With lawsuits being filed left and right over “Batterygate,” the equivalent of the FCC in Samsung’s home market of South Korea is now seeking an explanation for the slowing performance of older iPhones.
Several lawsuits — filed in, among other places, California, New York and Illinois — seek class-action to represent iPhone owners nationwide and demand unspecified damages along with, in some cases, reimbursement from Apple. Last week the tech giant released a statement admitting iOS updates would slow down phones, but only to prevent devices with old batteries “from unexpectedly shutting down.”
Now the Korea Herald reports that Korean broadcasting and telecom regulator has formally sought an explanation from Apple on allegations that it tried to defraud customers by deliberately slowing down devices without warning.
“We are hoping to get some answers on whether Apple intentionally restricted the performance of old iPhones and tried to hide this from customers,” said the Korea Communications Commission.

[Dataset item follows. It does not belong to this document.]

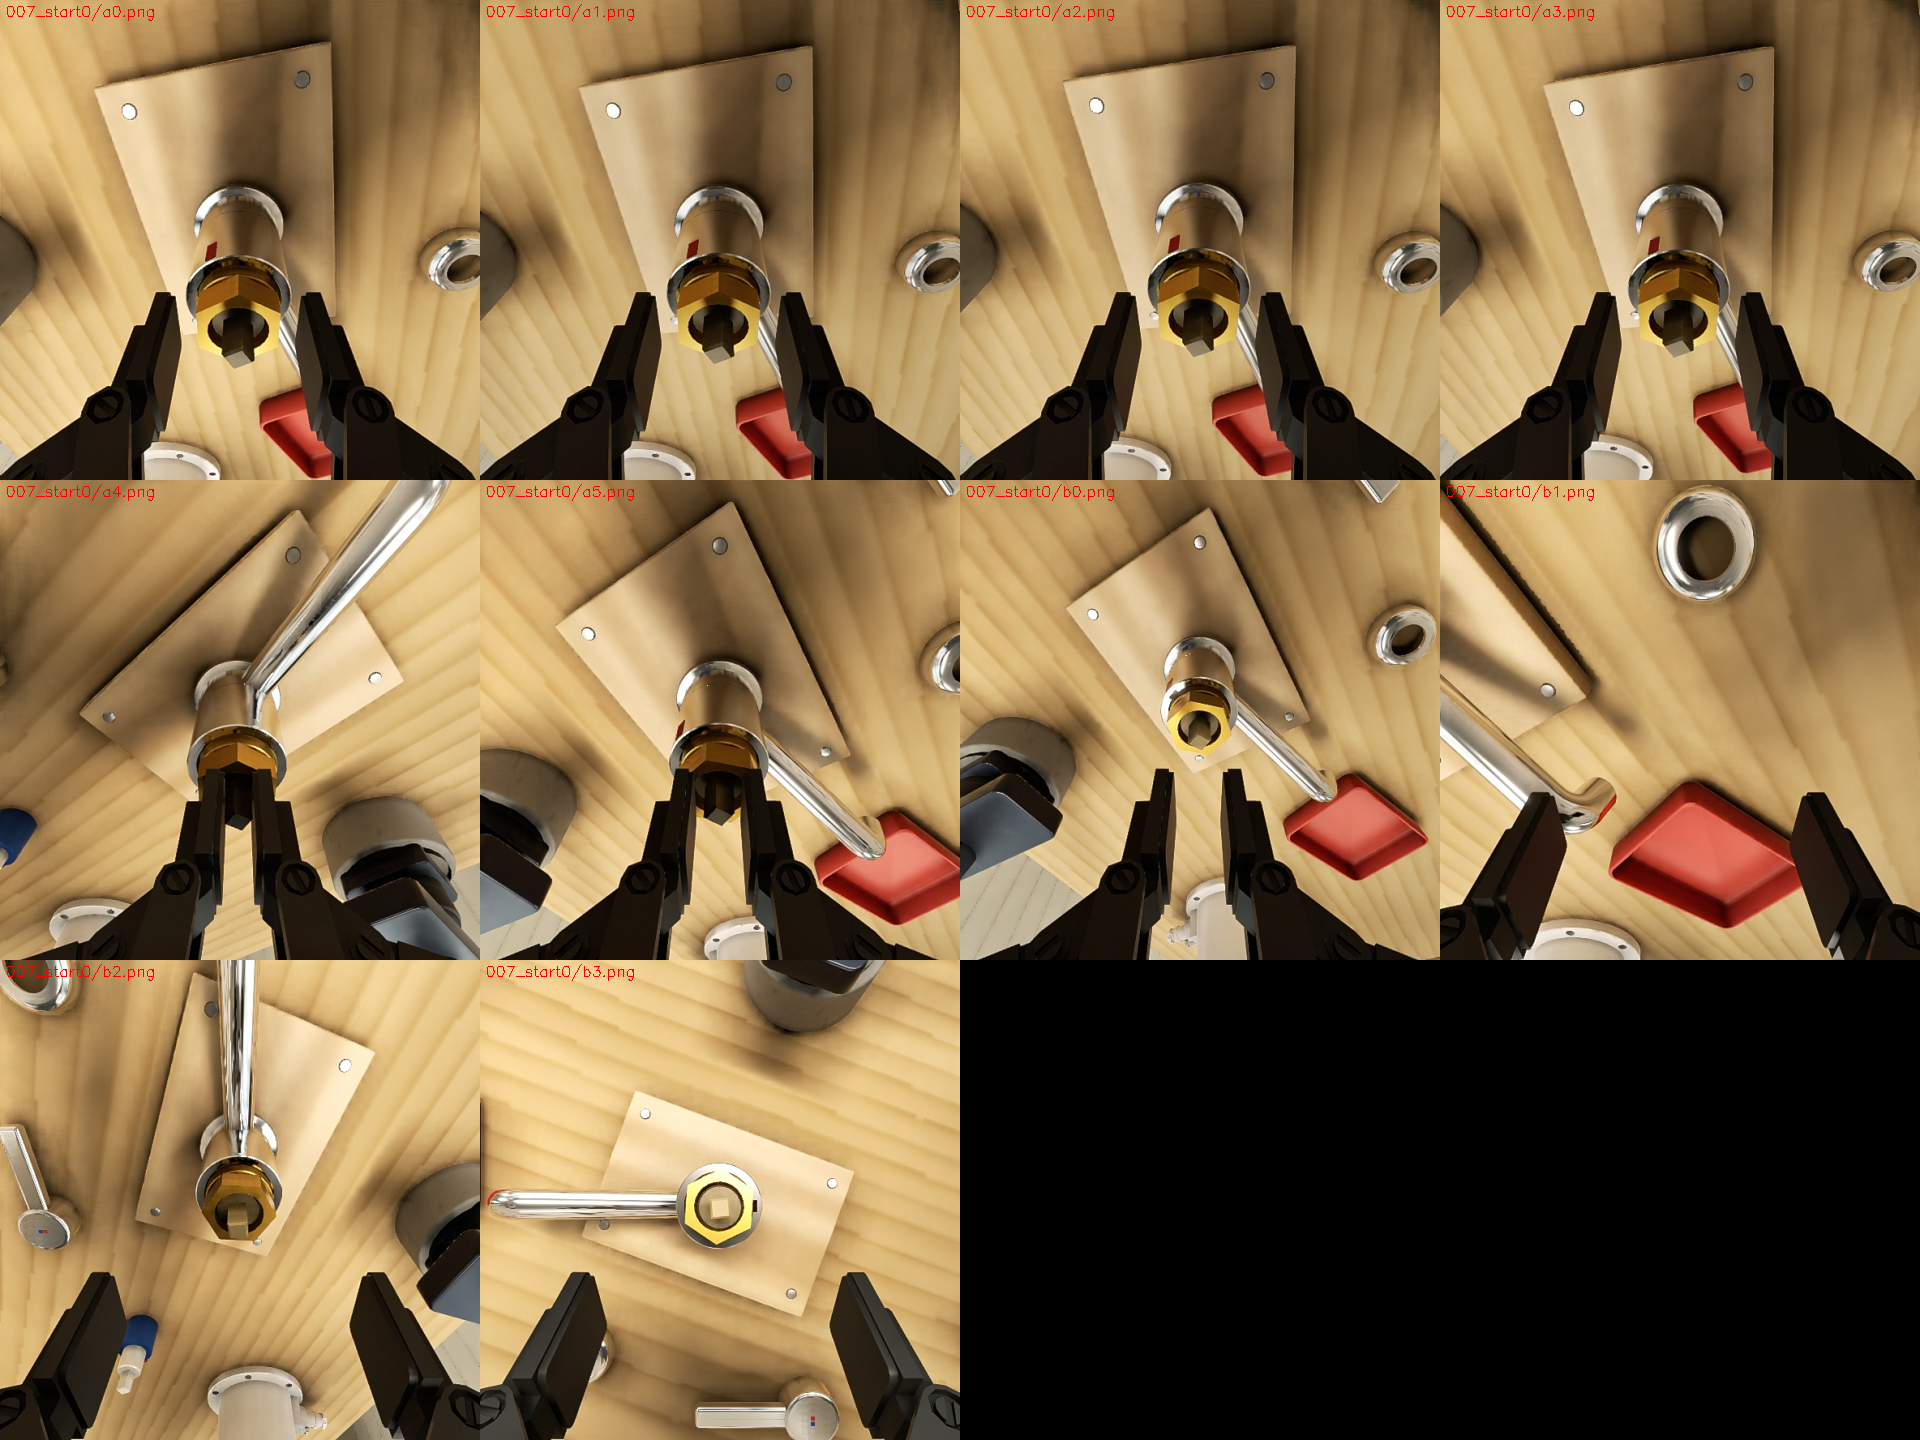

The KCC has no jurisdiction over Apple, which is categorized as a multinational firm. It can’t launch an official probe and can only seek an explanation at the most, notes the Korea Herald.
Also, a new criminal lawsuit has been filed in France over Apple’s “planned obsolescence” of the iPhone. The complaint filed by Halte à l’Obsolescence Programmée, or Stop Planned Obsolescence, could carry a maximum prison sentence of two years, a fine of up to 300,000 euros, and 5% of the company’s profits, according to TheLocal.fr.